To verify the practicability of the combination model, the voting 2 is applied to predict rockburst in Sanshandao Gold Mine. Meanwhile, four empirical criteria methods are used for rockburst prediction, as shown in Table 17. Additionally, Table 18 presents the rockburst prediction results. The voting 2 model has the best performance with 100% accuracy compared to the other methods, which suggests the combination model has superior engineering practicability.

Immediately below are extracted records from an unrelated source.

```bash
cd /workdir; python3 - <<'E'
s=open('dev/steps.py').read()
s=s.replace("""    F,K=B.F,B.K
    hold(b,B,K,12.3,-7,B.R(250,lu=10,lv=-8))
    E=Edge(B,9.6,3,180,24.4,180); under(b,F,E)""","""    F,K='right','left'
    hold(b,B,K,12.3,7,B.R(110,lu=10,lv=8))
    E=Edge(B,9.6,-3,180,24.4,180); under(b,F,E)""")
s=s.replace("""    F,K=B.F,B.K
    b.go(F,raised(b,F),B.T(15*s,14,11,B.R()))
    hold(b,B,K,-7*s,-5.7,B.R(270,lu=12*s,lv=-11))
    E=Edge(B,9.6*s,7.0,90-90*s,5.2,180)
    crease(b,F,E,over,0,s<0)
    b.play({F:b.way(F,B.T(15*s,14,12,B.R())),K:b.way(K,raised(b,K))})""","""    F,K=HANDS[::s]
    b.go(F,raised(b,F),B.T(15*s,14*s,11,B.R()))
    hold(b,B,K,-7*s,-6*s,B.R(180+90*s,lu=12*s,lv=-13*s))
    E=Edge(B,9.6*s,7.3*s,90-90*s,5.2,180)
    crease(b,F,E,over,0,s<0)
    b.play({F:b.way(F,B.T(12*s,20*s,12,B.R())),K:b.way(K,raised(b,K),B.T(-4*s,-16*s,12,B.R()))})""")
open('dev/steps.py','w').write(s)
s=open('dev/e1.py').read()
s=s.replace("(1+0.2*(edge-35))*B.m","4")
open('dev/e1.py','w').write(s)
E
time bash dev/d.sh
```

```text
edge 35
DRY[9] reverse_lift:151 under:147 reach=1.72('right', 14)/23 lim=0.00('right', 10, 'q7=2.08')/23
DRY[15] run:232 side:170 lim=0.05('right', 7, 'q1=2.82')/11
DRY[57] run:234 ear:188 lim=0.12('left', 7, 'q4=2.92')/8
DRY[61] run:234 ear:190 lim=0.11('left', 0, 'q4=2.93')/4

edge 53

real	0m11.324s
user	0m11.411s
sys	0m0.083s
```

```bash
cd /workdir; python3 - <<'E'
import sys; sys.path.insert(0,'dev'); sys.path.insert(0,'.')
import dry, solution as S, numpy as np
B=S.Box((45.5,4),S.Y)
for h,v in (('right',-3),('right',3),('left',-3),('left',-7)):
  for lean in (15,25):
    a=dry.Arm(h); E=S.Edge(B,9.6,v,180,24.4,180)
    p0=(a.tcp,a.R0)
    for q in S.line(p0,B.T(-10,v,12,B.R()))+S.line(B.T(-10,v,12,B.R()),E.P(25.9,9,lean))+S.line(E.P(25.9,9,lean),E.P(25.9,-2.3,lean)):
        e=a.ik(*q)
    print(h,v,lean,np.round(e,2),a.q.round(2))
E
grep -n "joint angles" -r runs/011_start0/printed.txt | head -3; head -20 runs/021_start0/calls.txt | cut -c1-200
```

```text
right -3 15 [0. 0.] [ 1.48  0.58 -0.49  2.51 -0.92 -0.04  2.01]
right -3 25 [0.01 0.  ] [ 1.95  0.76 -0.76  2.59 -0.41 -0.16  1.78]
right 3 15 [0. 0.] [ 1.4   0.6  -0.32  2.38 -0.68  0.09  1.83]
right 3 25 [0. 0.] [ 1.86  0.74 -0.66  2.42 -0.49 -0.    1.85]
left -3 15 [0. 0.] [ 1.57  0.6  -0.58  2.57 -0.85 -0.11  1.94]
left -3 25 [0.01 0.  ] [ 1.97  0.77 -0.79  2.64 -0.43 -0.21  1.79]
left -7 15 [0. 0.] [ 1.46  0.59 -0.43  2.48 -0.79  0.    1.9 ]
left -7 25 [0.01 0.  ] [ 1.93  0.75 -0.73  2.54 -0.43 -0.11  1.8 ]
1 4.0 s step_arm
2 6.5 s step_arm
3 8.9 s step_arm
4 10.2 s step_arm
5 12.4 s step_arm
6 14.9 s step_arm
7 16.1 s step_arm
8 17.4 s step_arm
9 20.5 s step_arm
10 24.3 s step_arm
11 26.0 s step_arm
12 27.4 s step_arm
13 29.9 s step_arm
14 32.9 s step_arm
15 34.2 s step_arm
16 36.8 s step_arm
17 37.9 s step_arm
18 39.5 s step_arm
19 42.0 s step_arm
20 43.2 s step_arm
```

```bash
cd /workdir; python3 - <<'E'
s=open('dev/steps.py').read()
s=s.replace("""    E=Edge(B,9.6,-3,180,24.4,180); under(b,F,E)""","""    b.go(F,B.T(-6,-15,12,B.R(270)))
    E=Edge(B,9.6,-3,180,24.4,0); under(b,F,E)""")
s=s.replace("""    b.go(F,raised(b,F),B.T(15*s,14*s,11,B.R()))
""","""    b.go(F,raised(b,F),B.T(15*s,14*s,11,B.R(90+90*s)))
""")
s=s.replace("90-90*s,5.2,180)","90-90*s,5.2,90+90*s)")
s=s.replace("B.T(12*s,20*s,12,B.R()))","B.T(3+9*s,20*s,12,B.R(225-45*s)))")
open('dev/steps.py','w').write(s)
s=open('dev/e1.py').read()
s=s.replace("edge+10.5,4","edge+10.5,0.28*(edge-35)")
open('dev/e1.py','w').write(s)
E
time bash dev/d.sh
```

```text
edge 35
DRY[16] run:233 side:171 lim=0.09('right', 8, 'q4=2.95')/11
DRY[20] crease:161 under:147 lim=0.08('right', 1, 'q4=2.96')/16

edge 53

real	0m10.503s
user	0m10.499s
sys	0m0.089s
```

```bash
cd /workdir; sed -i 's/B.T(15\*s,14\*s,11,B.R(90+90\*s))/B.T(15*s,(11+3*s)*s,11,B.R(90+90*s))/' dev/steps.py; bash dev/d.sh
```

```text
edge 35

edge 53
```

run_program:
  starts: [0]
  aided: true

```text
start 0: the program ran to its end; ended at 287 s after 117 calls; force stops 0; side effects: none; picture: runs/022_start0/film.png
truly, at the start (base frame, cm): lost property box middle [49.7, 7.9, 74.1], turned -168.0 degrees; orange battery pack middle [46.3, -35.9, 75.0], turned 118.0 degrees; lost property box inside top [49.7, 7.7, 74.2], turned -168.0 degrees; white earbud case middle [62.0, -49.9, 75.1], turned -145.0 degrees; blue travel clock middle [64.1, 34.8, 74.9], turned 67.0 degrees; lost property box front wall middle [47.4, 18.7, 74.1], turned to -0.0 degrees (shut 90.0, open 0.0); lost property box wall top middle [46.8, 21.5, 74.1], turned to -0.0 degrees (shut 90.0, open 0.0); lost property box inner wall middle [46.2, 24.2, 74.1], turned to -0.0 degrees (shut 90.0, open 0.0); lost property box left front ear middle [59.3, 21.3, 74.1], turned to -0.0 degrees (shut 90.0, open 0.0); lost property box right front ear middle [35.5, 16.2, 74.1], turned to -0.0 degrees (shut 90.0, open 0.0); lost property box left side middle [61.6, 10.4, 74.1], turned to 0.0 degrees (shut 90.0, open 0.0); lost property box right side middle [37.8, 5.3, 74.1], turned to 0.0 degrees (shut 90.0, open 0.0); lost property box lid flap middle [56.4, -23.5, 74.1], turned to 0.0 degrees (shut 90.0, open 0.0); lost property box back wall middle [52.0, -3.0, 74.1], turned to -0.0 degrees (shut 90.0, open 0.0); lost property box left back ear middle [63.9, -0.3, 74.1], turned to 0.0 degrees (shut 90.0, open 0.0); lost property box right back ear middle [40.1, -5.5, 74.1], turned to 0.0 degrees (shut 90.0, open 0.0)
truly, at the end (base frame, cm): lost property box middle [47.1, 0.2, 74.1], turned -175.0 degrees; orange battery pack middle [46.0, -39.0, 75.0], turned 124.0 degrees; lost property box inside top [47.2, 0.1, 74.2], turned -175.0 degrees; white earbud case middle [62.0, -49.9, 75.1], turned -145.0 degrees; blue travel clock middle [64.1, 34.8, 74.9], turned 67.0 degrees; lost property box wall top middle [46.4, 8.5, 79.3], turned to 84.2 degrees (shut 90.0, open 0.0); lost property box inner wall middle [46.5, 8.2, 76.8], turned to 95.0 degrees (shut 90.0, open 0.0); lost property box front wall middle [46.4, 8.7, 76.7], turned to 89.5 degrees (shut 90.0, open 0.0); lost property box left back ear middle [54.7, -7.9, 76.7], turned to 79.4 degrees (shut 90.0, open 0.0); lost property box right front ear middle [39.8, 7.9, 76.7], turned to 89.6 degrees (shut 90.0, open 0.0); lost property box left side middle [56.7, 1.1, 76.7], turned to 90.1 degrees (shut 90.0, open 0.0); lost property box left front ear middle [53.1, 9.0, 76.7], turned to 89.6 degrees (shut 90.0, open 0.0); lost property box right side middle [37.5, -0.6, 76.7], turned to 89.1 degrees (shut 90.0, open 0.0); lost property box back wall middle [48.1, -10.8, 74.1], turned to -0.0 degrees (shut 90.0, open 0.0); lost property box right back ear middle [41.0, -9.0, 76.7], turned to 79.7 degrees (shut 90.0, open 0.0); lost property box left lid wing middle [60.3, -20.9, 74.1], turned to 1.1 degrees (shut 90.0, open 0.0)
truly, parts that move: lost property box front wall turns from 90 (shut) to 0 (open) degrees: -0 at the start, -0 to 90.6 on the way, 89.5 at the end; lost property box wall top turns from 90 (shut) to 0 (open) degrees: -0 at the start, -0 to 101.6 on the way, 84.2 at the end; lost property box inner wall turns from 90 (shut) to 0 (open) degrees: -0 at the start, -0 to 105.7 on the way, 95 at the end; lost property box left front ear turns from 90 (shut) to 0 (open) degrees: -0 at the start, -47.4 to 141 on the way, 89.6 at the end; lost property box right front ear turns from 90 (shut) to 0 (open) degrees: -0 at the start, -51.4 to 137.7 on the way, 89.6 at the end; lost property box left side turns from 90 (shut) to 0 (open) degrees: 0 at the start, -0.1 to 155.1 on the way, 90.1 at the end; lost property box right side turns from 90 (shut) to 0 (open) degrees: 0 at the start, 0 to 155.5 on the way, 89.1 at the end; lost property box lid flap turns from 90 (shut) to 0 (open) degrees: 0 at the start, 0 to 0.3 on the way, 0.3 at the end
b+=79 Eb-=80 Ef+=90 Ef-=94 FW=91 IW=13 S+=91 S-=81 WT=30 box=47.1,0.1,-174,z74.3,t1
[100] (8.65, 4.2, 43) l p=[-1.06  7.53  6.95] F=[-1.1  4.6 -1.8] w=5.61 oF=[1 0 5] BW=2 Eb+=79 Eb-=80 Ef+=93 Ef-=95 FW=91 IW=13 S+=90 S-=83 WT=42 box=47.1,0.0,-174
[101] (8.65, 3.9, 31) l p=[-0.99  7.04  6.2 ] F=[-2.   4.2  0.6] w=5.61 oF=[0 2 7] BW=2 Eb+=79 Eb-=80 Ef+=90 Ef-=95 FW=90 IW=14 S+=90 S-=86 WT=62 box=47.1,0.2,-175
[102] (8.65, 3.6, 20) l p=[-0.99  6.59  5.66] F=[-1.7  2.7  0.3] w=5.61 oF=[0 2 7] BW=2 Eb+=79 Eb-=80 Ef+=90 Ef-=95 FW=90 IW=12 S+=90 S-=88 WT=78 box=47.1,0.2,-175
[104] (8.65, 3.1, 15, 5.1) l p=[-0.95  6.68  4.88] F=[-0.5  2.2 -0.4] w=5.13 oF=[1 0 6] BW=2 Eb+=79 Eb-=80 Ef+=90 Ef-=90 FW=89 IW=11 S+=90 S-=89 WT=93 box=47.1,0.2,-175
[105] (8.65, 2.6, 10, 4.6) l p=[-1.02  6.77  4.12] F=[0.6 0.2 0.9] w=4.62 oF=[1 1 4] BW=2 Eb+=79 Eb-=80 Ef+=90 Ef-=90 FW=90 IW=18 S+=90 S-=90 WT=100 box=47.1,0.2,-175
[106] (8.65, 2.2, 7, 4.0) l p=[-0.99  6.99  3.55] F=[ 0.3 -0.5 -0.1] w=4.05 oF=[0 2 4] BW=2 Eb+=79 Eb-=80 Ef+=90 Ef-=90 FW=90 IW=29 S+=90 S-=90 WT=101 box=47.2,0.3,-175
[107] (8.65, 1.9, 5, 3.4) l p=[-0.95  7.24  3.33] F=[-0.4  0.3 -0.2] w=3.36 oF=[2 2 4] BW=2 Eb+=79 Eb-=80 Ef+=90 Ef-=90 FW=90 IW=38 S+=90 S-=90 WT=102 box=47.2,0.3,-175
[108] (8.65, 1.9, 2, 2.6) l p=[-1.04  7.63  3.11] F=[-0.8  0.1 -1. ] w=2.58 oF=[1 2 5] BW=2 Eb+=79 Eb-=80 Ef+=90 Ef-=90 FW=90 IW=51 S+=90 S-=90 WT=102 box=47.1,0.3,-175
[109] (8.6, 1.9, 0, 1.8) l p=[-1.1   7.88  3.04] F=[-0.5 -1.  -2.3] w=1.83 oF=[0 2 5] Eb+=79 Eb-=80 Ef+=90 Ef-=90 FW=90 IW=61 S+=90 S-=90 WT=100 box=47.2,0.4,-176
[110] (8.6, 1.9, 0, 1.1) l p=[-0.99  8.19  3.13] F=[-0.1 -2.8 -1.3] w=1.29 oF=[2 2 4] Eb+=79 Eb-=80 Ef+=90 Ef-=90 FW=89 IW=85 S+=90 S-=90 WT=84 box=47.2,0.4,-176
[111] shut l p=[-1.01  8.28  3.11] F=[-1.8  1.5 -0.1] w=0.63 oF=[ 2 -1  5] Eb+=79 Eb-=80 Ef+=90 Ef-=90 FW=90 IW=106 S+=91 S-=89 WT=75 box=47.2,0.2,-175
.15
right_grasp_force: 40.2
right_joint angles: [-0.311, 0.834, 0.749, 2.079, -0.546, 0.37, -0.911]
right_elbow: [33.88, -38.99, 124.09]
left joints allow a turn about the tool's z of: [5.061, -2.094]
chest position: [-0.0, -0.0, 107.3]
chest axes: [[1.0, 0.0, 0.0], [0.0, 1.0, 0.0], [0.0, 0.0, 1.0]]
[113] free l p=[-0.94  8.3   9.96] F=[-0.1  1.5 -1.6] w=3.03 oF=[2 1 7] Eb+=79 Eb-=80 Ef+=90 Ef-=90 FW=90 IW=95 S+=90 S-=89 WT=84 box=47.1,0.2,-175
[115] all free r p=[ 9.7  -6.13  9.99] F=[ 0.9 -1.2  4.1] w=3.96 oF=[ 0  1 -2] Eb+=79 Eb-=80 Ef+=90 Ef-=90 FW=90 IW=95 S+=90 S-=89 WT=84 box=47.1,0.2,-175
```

Table 17 Empirical method index.
Table 18 The rockburst prediction results in Sanshandao Gold Mine.

Conclusion

  1. 1.

    This study comprehensively introduced and evaluated the application of the seven ensemble trees in rockburst prediction. The performance ranking of seven models is XGBoost and ET > RF > GBM > CatBoost > LightGBM > AdaBoost. Except for AdaBoost, in the tree-based models, the testing accuracy ranges (76.2%, 85.71%) and \(F_{1}\) of strong rockburst ranges (0.86, 0.91). The ensemble trees have superior capacities than other ML models in general. Besides, the ensemble tree models are beneficial to forecast the occurrence of strong rockburst for protecting the safety of workers and facilities in underground engineering. Not only that, these tree-based models have fewer parameters to tune, and they are easy to apply to the field.

  2. 2.

    To improve robustness and capability, three combination strategies, including voting, bagging, and stacking, were used to combine multiple models. The testing accuracy of voting combination models is range (80.95%, 88.89%), testing accuracy of bagging combination models is range (66.67%, 87.3%), and testing accuracy of stacking combination models is range (80.95%, 87.3%). The combination models have better capacity than single models, and they are suitable for huge and expensive projects that need to forecast rockburst precisely. It is worth noting that the voting 2 model, which adopts simple soft voting to combine XGBoost, RF, and ET, has an accuracy of 88.89% and is the most excellent in all models.

  3. 3.

    Sensitivity analysis is applied to analyze the adaptation and strength of the voting 2 model compared to single models. The single model has different performances with different input parameters and is susceptible to the variation of parameters. In contrast, the combination model (i.e., voting 2) has better robustness and can receive the optimal capability when the input parameters vary. The results suggest that the combination model has better applicability for rockburst evaluation on-site when some parameters miss or are difficult to obtain.

  4. 4.

    The real rockburst cases from Sanshandao Gold Mine, China, are measured and recorded. These datasets validate the practicability (100% accuracy) and advantage of the voting 2 model compared to empirical methods. Furthermore, the validation data can be employed to expand the rockburst database for building more strong models in the future.

  5. 5

    The limitations of this study are that the performance of the stacking ensemble models could not achieve the desired effect. The second-level learner only considers the LR model in this paper, which is narrow, and it is necessary to explore appropriate second-level learners to match tree models in the future. It consumes more time and computing power to train the combination models than the single models, and fortunately, the limitation can be solved with the development of computation techniques.